Indeks

Pekerja Migran Indonesia Korban Kekerasan di Libya Pulang

Harus ada penegakan hukum dan ada efek jera untuk oknum yang merekrut PMI

Dua pekerja migran asal NTB korban TPPO

HBK mendorong dua pekerja migran Indonesia korban kekerasan di Libya lapor Polda NTB, agar ada efek jera untuk perekrut PMI

JAKARTA.LombokJournal.com ~ Pekerja Migran Indonesia (PMI), Sri Muliemi dan Nismawat, asal Lombok yang mengalami tindak kekerasan dari majikannya di Libya, harus ditindak lanjuti dengan penegakan hukum.

 Memang, kedua pekerja migran Indonesia itu sudah kembali, namun soal penegakan hukum harus berlanjut.

BACA JUGA: Pekerja Migran Asal Lombok, Korban Kekerasan di Libya

H Bambang Kristiono (HBK)

Penegasan terkait Kasus kekerasan fisik yang dialami oleh dua pekerja migran Indonesia di Benghazi, .Libya, diungkapkan Wakil Ketua Komisi I DPR RI, H. Bambang Kristiono, SE (HBK).

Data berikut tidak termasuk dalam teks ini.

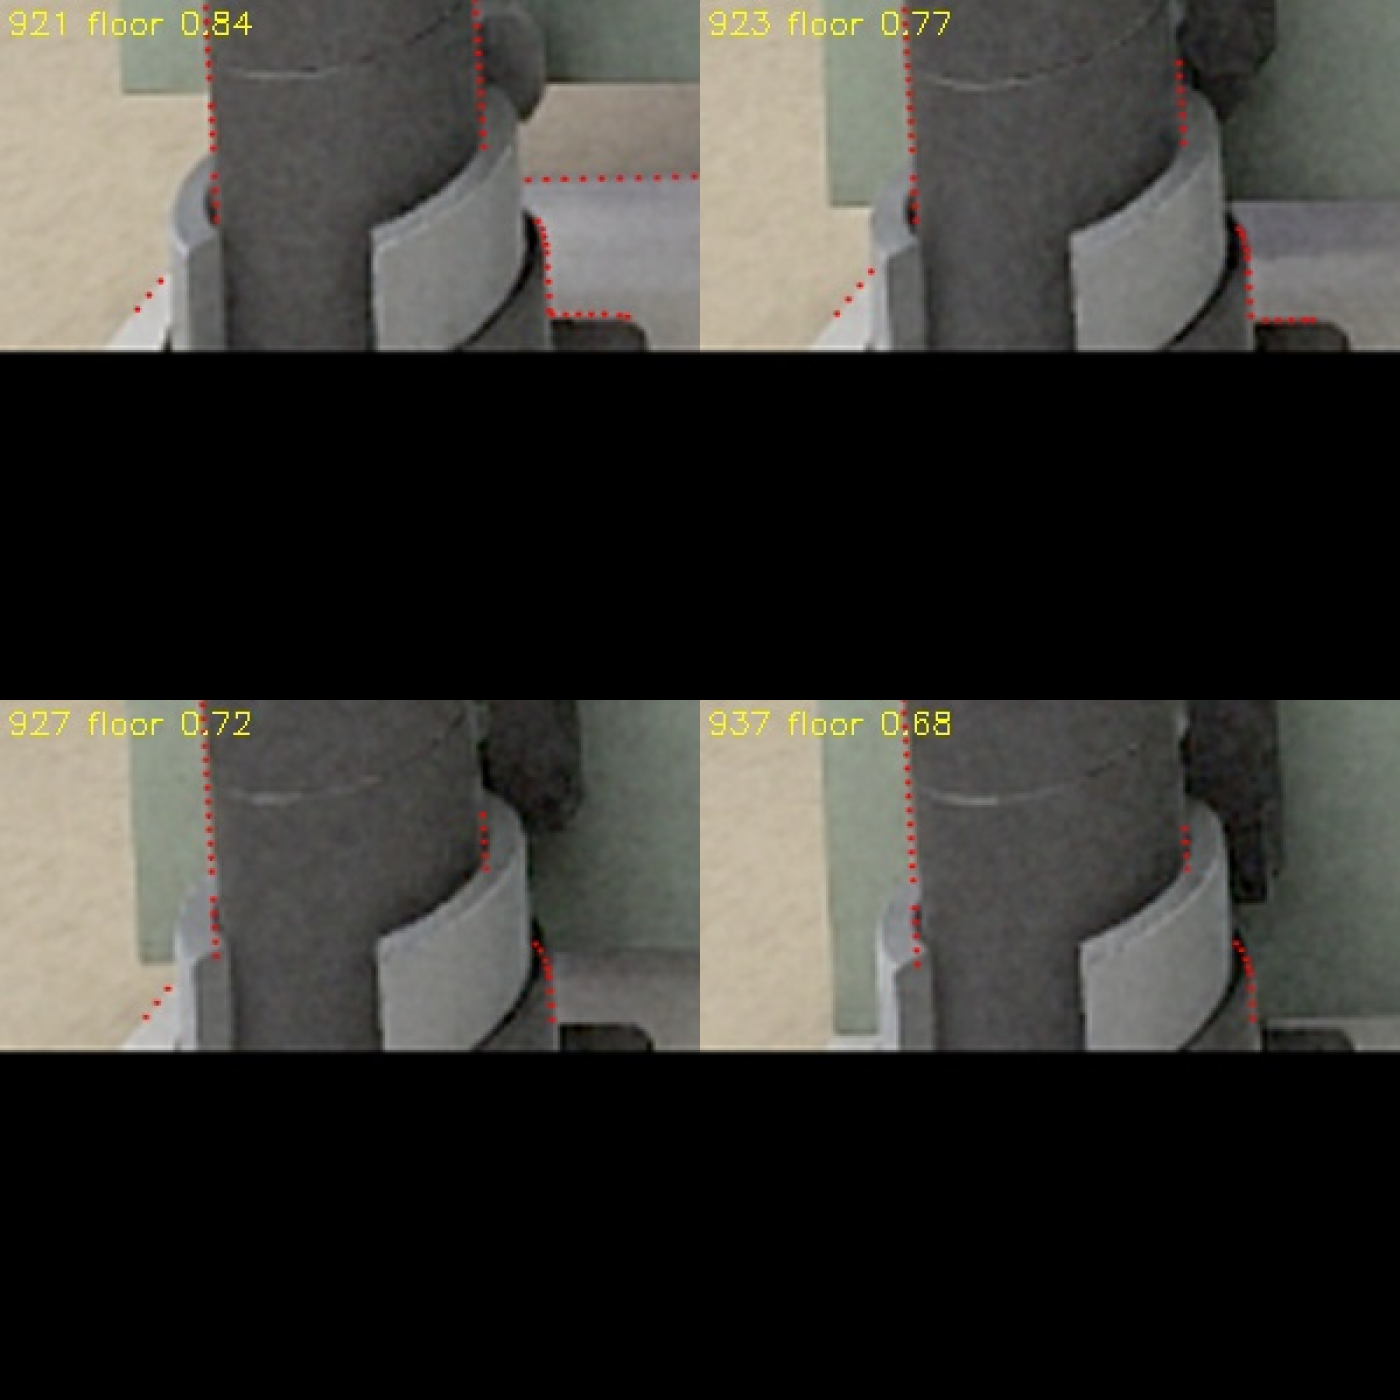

“KBRI Tripoli sudah mendalami kasus dua pekerja migran Indonesia ini. Dan memang benar keduanya telah mengalami kekerasan fisik dari majikannya selama bekerja di Benghazi, Libya,” kata HBK melalui siaran persnya Jum’at (23/06/23).

KBRI di Tripoli sebelumnya telah menjelaskan kepada Sri Muliemi (SM) dan Nismawati (N), ada dua opsi penyelesaian yang dapat dilakukan untuk menindak-lanjuti peristiwa kekerasan yang mereka terima. 

Pertama, melakukan tuntutan hukum. Kedua, langsung pulang ke tanah air Indonesia.

KBRI Tripoli siap mendukung apa pun yang menjadi keputusan dari kedua PMI ini, tutur HBK tentang penjelasan KBRI. . 

Politisi Partai Gerindra ini mengatakan, kedua PMI ini lebih memilih langsung  pulang ke Indonesia, tanpa melakukan tuntutan hukum kepada bekas majikannya.

KBRI Tripoli pun langsung mengurus exit permit imigrasi, dan tiket kepulangan mereka ke Indonesia.

BACA JUGA: Anak Korban KDRT di Jateng, Ibunya Meregang Nyawa

Pulang ke Indonesia

Exit permit sudah dikeluarkan Imigrasi Libya, dan tiket kepulangan sudah diberikan kepada mereka berdua.

“Saya sangat mengapresiasi dan mengucapkan terima kasih yang sebesar-besarnya kepada Ibu Menlu, Bapak Direktur Perlindungan TKI di Luar Negri, dan tentu saja, Bapak Dubes RI di Tripoli atas segala perhatian, bantuan, serta hati baiknya sehingga proses pemulangan dua PMI di Libya ini  bisa tertangani secara cepat dan baik sekali,” ucap HBK. 

Kedua PMI ini akan berangkat dari Benghazi menuju Jakarta pada hari Minggu tanggal 25 Juni 2023, melalui Kairo dan Jeddah.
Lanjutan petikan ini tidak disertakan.